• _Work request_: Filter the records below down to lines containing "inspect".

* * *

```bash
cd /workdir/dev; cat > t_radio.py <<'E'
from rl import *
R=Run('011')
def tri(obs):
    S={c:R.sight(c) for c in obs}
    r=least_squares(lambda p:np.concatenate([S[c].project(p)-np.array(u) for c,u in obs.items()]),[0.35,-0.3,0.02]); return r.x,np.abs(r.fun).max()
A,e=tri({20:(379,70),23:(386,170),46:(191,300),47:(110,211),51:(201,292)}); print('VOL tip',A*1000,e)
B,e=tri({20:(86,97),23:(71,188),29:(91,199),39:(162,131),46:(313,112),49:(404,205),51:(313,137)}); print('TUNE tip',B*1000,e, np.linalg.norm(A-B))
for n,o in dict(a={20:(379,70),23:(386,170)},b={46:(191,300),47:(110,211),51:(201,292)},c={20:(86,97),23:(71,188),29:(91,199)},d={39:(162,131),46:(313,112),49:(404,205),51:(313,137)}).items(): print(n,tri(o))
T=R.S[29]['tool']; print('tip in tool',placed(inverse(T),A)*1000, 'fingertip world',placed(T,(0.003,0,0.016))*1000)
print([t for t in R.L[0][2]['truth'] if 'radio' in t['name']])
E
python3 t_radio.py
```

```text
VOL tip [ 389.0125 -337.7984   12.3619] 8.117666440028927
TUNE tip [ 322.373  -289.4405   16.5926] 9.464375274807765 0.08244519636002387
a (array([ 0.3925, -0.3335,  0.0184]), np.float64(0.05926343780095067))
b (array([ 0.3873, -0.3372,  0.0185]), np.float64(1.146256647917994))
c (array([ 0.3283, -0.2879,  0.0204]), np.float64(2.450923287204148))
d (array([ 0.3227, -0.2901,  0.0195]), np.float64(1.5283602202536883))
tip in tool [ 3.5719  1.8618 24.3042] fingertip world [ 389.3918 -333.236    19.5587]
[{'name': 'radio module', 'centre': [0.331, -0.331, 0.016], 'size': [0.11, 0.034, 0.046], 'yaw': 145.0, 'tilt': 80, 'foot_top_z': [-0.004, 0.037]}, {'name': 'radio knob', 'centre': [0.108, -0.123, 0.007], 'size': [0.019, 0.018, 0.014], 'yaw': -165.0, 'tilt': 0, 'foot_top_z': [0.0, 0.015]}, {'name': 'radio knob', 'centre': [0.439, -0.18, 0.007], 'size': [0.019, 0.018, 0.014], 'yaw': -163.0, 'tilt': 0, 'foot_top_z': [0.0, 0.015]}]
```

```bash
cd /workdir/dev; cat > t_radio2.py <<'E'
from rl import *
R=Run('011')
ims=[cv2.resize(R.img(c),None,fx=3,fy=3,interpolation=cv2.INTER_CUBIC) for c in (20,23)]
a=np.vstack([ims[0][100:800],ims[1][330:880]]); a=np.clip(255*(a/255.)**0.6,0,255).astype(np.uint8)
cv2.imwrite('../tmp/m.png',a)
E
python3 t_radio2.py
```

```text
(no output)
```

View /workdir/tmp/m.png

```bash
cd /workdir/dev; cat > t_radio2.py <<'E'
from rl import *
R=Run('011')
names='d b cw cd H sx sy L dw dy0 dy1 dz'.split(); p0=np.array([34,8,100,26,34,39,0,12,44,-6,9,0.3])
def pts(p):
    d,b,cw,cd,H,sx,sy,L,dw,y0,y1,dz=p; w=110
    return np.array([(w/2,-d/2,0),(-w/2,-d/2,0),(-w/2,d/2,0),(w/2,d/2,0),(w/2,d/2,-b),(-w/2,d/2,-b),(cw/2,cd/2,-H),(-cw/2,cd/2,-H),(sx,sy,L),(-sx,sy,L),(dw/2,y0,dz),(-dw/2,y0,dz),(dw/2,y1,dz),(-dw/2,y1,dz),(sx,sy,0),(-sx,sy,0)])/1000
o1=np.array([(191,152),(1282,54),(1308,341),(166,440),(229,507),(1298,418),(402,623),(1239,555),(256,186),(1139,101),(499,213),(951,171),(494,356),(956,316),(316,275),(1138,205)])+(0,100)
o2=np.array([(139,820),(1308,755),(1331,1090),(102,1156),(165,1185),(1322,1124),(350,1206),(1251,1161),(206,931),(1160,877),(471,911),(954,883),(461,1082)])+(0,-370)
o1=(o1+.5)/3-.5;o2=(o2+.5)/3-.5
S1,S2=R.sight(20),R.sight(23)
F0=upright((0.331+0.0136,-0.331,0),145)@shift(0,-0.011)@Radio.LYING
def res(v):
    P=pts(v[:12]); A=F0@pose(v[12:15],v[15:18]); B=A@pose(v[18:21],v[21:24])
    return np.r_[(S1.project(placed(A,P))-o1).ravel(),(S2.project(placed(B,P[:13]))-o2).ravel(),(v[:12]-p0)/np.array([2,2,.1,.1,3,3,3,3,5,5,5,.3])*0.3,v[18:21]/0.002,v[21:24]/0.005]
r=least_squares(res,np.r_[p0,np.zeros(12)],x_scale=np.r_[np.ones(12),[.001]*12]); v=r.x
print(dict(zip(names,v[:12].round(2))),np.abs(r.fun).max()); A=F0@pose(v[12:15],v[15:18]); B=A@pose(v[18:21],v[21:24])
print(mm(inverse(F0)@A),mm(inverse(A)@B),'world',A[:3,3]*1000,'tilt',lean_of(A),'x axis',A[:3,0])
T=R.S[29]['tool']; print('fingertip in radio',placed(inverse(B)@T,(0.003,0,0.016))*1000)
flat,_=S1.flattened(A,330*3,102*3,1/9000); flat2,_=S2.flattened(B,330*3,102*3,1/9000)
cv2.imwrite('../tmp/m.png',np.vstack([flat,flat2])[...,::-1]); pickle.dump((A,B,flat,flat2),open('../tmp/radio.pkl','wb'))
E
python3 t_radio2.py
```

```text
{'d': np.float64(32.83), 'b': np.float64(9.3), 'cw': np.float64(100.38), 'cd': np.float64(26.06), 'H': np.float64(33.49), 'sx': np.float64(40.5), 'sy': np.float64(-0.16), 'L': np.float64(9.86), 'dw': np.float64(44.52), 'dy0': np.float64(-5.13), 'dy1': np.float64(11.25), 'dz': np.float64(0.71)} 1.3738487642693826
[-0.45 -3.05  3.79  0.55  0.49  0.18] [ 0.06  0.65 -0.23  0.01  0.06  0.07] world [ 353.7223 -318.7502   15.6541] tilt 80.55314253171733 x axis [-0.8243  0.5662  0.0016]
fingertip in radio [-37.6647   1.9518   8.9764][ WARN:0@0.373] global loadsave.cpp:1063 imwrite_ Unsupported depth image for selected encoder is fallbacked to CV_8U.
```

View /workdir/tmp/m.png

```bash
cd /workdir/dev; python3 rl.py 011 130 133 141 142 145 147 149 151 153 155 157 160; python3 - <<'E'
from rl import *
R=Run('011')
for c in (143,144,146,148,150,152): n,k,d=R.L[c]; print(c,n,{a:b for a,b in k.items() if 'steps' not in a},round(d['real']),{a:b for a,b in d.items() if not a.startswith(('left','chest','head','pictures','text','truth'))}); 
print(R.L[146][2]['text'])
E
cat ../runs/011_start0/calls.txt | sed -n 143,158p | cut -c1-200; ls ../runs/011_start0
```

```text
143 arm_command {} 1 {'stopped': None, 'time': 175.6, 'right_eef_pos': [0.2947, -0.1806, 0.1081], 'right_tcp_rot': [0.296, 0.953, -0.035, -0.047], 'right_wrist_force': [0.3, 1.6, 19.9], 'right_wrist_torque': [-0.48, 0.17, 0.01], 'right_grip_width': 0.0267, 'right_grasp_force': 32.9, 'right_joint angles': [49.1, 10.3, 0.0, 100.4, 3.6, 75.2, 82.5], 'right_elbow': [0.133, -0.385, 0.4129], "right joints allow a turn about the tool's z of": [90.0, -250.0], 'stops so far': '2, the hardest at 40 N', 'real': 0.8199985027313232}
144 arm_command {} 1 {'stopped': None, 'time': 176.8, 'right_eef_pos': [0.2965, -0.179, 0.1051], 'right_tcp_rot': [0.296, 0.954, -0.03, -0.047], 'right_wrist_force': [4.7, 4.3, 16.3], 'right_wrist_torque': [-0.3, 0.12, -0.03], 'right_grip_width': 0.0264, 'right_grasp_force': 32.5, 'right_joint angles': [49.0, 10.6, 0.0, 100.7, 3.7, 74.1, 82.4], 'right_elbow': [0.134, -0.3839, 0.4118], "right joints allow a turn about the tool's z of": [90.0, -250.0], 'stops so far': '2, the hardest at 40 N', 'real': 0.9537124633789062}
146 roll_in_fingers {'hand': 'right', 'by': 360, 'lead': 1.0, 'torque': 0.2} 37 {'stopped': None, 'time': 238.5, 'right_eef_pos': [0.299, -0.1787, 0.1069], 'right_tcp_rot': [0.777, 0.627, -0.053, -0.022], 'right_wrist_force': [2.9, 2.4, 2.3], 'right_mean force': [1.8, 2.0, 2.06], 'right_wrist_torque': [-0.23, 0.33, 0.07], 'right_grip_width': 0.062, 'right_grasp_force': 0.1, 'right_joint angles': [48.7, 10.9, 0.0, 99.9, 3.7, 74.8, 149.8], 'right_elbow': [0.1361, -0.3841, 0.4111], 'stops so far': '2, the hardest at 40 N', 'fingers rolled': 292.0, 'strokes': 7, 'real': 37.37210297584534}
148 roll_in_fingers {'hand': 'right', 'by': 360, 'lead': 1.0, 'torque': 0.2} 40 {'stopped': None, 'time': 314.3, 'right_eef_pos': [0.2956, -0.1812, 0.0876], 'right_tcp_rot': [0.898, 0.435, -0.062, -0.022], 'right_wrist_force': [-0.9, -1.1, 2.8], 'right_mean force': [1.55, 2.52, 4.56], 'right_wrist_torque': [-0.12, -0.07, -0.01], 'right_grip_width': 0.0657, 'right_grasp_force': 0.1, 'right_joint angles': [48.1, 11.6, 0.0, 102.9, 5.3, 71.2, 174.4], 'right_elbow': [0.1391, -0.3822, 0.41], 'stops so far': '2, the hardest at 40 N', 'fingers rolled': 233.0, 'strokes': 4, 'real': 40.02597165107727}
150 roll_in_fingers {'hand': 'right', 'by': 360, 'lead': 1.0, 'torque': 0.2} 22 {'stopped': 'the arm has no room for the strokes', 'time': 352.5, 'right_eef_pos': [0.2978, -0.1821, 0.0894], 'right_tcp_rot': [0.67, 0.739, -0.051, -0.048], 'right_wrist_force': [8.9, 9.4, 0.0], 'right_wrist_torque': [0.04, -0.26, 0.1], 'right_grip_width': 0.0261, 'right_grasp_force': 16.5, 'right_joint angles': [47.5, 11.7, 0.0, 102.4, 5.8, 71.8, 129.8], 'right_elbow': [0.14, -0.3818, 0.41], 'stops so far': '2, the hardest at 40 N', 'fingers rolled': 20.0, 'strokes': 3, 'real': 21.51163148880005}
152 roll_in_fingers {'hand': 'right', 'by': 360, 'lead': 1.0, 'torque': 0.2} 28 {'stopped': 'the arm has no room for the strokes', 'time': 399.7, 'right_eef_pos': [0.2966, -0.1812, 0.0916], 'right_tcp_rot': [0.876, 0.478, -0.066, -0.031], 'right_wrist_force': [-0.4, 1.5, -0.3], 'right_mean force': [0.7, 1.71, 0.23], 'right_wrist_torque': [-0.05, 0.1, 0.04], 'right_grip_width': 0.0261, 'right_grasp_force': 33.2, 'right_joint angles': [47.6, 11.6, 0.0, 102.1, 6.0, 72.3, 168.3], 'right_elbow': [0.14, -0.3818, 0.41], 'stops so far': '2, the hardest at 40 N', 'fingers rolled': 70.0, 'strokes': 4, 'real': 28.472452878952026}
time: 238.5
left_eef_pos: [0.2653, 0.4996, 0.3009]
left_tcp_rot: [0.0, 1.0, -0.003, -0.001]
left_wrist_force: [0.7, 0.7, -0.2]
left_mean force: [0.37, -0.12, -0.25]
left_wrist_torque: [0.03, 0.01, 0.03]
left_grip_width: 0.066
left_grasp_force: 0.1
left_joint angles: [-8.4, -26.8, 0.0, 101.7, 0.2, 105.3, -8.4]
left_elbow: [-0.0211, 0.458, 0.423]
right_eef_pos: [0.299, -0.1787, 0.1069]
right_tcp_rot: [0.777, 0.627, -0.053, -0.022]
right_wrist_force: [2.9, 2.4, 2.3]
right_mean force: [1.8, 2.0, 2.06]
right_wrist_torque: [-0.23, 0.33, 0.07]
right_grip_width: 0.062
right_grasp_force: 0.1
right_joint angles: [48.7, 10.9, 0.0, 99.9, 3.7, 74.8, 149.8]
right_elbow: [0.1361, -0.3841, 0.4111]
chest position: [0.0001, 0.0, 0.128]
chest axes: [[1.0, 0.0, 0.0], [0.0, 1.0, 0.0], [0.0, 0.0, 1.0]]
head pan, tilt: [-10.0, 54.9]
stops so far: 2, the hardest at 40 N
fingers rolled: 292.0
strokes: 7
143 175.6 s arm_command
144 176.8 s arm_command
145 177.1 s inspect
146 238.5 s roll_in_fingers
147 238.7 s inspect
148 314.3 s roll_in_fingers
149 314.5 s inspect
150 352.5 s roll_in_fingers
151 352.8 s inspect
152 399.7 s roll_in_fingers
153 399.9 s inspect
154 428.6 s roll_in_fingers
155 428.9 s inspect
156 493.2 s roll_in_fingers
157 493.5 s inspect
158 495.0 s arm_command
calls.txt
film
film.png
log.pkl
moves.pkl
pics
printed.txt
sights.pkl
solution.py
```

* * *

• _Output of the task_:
145 177.1 s inspect
147 238.7 s inspect
149 314.5 s inspect
151 352.8 s inspect
153 399.9 s inspect
155 428.9 s inspect
157 493.5 s inspect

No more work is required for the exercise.